My thumb hovers over send.
I look at Chloe’s face, peaceful in artificial sleep, and then back at the phone.
Send it. Just fucking send it.
But the bet crashes down on me like a physical weight. The stupid, awful, grotesque bet that I can’t escape. That I can’t win without destroying her, and can’t lose without coughing up money I don’t have. It’s a constant millstone around my neck.
To ask for her help now—her genuine, compassionate help—while that lie festers between us would be beyond manipulation. It would be evil. It would be using her goodness, her competence, and hercarewhile actively deceiving her about the most fundamental thing.
And even if the bet didn’t exist, there’s the older fear. The deeper one. The one that’s been carved into my bones since I was old enough to understand that Chloe’s needs would always eclipse mine. The knowledge that I don’t deserve help and can’t ask for it, because there’s always someone who needs it more.
Who needs me.
I look at my parents, these hollow shadows of the people who raised me. They’re drowning in their own fear, barely keeping their heads above water. To send that text is to admit I’m drowning too. To admit I need rescuing. To become one more problem in a family that’s already buckling under too many of them.
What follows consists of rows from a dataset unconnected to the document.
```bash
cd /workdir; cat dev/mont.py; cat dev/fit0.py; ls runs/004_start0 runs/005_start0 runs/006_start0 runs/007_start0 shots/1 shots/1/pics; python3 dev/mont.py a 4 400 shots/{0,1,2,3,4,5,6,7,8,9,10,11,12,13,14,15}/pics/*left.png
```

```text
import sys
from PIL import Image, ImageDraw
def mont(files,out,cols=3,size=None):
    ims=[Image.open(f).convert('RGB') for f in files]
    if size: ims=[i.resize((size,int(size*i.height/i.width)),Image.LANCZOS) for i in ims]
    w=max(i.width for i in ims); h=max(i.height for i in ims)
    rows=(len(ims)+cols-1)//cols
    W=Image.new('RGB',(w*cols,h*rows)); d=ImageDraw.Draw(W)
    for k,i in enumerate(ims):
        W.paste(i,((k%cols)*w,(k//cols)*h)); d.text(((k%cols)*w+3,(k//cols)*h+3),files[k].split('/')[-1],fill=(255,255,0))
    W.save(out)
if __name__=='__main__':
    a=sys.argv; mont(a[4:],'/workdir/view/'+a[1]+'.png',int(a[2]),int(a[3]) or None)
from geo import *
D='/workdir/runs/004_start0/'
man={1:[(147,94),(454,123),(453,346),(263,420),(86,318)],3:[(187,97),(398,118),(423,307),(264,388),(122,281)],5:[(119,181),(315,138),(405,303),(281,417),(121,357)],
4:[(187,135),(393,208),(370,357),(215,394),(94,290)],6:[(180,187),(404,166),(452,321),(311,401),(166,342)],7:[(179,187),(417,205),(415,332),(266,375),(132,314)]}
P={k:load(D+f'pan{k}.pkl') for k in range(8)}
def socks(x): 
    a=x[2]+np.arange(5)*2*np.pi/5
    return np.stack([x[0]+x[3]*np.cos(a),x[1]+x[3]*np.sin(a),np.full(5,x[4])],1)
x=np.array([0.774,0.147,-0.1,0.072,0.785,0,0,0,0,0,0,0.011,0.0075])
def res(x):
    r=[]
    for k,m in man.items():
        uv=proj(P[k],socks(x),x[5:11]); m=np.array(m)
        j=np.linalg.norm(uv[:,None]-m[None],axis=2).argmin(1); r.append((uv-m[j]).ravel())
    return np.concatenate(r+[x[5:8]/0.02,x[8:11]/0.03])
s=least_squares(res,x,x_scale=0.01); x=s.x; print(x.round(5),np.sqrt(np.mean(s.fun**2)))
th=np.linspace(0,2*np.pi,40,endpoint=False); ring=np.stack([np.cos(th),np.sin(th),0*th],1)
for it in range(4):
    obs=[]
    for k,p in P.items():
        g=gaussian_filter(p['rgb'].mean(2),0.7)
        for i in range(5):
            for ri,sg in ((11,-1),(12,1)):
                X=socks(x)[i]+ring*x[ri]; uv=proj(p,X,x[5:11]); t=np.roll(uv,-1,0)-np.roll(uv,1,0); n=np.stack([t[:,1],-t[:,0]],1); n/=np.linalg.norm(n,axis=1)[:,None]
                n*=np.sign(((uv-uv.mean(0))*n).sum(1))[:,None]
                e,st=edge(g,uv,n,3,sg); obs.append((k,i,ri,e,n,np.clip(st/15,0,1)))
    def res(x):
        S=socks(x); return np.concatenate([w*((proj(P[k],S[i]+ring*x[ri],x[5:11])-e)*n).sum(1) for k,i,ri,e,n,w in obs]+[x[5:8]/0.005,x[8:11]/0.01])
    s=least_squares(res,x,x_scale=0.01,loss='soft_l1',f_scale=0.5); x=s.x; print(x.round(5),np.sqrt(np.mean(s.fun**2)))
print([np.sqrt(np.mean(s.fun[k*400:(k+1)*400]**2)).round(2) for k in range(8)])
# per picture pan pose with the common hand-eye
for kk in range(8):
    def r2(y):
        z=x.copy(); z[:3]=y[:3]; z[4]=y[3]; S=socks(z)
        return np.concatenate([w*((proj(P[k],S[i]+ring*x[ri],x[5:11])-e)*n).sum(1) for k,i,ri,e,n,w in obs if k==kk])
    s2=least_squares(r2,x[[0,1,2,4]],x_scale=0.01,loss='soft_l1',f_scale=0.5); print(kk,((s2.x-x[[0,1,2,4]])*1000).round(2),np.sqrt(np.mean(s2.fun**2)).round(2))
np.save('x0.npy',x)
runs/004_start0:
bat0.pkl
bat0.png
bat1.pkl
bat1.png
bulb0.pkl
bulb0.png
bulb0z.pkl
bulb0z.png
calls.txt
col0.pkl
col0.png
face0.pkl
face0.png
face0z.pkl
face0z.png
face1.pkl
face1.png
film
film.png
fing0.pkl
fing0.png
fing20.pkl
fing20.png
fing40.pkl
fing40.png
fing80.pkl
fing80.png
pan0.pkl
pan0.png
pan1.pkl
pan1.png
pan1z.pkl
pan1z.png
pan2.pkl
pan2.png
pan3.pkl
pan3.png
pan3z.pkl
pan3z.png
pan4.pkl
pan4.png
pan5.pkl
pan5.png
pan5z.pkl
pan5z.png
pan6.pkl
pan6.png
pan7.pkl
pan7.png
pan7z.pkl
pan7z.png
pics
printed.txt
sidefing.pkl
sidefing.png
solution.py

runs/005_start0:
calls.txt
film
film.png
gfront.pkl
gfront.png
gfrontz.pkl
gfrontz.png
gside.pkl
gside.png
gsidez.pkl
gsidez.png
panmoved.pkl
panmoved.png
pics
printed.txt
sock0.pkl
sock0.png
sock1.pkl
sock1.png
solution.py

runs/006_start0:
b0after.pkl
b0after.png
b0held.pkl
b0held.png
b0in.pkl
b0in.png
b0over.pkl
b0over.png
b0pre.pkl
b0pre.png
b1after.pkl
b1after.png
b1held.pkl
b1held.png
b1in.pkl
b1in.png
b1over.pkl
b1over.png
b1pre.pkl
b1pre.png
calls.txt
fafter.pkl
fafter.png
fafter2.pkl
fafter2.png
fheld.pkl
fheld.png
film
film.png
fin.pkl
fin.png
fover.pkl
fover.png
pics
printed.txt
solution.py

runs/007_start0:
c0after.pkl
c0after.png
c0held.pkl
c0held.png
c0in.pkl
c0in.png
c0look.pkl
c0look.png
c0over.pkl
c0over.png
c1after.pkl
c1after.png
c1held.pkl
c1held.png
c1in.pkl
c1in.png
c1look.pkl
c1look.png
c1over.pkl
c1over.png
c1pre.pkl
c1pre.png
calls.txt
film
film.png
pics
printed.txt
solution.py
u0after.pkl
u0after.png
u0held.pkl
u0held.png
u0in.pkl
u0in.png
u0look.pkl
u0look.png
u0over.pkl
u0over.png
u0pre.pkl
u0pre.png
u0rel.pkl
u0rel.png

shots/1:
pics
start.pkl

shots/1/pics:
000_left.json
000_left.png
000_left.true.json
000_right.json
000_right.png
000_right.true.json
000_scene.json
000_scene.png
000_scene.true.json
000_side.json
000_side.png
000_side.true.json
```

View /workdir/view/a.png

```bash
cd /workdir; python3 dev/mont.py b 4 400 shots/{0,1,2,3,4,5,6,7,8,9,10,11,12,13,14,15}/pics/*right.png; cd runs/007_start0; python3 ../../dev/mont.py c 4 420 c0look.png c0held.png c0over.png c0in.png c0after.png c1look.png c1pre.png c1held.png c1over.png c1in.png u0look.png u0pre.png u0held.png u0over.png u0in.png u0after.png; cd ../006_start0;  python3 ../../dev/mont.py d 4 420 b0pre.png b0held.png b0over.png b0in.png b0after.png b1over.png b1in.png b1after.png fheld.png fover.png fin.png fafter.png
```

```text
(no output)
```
The easy kid doesn’t need help.
The easy kid handles his shit.
The easy kid makes jokes and brings coffee and holds everyone else together…
…while he falls apart in private, where it doesn’t cost anyone anything.
I’m trapped between the only two rules I’ve ever lived by—don’t be a burden and don’t be a bastard—so I do the only thingI can live with, even though I’m not sure if I can actually live with it. I hold down the backspace key and watch the words disappear.
I need you
I need yo
I need y
I need
I nee
I ne
I n
I
Letter by letter, my lifeline dissolves, before she can know I almost broke, almost asked, almost chose her over my fear. And, safely back inside the walls of my pain—my prison—I put the phone back into my pocket, take a deep breath, and let the familiar mask slide back into place.
The easy smile.
The steady presence.
The son who needs nothing because everyone else needs everything.
“She’s going to be OK,” I say to no one in particular, to everyone, to myself. “She always is.”
Dad’s hand finds my shoulder, squeezes once. “Thanks for being here, Maine,” he says.
Mom reaches over and takes my hand, her fingers ice-cold despite the pretzel bag still clutched in her other hand. And, sitting here, surrounded by the three people I love most in the world, I have never felt more completely, devastatingly alone.
My phone buzzes in my pocket, and for one wild, desperate second I think maybe it’s her. Maybe she somehow felt it, that almost-text, that desperate need I couldn’t voice. Or maybe the universe or God or whatever the hell exists out there put up the bat signal, a capital M in the sky that told her I need help.
But it’s just Mike, asking if I’m coming to tomorrow’s practice.